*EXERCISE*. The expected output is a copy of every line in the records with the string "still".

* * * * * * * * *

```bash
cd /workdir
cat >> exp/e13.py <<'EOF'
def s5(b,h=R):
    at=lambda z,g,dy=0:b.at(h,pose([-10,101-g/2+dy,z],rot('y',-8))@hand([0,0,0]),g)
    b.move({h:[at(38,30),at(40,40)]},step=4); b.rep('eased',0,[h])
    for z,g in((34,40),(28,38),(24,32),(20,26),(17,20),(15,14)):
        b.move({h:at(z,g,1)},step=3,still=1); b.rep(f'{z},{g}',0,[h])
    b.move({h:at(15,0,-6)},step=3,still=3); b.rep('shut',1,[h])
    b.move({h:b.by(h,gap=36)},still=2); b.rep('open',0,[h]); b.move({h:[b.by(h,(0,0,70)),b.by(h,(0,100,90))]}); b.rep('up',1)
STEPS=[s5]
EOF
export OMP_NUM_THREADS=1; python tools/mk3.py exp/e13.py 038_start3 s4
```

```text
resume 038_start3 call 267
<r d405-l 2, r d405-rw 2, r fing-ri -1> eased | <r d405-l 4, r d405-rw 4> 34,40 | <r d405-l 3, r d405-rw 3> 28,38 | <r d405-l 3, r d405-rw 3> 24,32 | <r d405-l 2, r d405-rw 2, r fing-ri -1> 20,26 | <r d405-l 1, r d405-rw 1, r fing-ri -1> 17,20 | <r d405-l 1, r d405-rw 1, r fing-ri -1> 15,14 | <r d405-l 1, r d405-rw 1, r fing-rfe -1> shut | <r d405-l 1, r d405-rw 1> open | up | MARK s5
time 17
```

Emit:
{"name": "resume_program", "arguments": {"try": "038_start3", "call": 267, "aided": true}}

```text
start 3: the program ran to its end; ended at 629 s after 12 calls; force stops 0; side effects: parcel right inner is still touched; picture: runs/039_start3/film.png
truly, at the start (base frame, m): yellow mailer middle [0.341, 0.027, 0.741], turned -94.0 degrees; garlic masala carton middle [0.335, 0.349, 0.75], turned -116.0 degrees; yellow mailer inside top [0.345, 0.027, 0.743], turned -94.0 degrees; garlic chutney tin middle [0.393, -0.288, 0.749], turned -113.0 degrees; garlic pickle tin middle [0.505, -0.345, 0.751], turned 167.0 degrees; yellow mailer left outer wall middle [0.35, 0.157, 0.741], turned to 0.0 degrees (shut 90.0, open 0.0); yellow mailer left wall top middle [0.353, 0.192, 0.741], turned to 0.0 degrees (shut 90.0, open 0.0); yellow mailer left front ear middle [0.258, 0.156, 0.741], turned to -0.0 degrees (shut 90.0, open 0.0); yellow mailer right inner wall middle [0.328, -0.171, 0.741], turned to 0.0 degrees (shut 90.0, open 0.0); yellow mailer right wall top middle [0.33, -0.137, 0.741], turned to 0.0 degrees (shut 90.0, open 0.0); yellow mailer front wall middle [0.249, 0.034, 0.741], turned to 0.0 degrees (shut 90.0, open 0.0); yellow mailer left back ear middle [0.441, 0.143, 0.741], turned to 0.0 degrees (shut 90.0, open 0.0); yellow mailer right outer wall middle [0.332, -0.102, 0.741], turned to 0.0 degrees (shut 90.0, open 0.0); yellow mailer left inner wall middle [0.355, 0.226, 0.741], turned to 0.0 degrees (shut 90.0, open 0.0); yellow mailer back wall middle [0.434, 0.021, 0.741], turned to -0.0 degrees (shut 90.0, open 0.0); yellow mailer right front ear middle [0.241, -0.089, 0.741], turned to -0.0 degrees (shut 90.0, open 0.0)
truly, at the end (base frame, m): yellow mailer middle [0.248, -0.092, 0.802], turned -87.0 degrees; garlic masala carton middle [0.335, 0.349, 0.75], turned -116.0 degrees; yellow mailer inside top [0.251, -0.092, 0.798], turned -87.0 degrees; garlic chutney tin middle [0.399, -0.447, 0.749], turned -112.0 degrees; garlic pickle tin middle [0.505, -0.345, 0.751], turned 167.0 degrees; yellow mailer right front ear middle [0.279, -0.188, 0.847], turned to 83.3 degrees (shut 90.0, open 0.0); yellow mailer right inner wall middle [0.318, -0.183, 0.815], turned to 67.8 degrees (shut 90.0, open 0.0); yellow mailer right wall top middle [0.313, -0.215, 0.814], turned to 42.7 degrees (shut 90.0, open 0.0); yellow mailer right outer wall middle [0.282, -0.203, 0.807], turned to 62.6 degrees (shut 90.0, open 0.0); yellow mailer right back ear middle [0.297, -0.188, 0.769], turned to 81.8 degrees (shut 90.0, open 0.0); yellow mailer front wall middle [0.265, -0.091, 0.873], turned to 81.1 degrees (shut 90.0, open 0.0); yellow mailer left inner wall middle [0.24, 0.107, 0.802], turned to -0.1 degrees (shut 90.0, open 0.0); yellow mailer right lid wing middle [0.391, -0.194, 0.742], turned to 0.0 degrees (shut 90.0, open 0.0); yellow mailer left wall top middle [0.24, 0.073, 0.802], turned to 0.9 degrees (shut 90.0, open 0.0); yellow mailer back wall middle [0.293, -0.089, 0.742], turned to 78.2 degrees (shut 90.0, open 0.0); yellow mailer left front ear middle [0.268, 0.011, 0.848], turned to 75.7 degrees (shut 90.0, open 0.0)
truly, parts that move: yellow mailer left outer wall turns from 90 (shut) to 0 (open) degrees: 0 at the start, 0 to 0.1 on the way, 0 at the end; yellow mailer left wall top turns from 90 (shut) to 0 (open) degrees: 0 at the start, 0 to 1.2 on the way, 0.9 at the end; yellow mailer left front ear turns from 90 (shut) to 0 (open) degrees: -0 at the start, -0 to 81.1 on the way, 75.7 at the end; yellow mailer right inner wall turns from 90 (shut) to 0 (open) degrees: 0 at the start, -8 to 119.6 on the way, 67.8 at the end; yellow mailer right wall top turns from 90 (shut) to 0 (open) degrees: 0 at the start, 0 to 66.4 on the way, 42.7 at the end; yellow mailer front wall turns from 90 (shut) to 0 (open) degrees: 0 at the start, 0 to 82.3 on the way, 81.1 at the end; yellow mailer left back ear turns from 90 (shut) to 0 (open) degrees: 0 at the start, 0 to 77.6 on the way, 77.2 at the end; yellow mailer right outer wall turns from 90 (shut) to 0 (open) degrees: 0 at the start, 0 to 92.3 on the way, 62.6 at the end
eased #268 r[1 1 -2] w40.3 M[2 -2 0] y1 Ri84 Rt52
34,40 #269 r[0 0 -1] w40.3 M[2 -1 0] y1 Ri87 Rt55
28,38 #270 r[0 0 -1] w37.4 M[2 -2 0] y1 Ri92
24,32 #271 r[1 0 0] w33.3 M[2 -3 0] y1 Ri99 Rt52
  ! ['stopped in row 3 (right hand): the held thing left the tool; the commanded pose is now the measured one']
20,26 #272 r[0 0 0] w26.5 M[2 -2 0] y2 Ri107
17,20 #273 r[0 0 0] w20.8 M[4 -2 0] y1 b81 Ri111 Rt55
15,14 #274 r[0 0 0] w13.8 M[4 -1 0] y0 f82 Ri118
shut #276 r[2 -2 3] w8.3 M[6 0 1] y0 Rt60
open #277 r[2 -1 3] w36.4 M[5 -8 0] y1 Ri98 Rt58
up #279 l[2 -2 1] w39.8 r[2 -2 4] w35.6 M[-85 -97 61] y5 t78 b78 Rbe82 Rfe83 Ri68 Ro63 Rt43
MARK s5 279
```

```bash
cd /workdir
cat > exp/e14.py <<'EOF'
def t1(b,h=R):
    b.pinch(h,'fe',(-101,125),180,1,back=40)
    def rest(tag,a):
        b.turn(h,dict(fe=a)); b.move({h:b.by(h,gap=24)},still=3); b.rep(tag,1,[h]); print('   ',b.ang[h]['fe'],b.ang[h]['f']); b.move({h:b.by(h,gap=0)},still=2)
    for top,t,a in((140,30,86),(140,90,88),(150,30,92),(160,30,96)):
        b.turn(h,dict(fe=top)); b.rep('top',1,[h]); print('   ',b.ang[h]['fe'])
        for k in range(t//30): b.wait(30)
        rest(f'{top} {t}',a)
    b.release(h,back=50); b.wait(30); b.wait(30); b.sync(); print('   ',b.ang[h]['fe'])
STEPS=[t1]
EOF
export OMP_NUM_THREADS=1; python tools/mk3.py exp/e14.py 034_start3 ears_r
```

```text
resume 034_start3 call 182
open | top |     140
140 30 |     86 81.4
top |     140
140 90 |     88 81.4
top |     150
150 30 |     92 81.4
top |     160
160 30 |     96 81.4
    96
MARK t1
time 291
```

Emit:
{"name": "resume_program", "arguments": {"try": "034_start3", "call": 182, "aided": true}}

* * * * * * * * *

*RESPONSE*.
        b.move({h:at(z,g,1)},step=3,still=1); b.rep(f'{z},{g}',0,[h])
    b.move({h:at(15,0,-6)},step=3,still=3); b.rep('shut',1,[h])
    b.move({h:b.by(h,gap=36)},still=2); b.rep('open',0,[h]); b.move({h:[b.by(h,(0,0,70)),b.by(h,(0,100,90))]}); b.rep('up',1)
start 3: the program ran to its end; ended at 629 s after 12 calls; force stops 0; side effects: parcel right inner is still touched; picture: runs/039_start3/film.png
        b.turn(h,dict(fe=a)); b.move({h:b.by(h,gap=24)},still=3); b.rep(tag,1,[h]); print('   ',b.ang[h]['fe'],b.ang[h]['f']); b.move({h:b.by(h,gap=0)},still=2)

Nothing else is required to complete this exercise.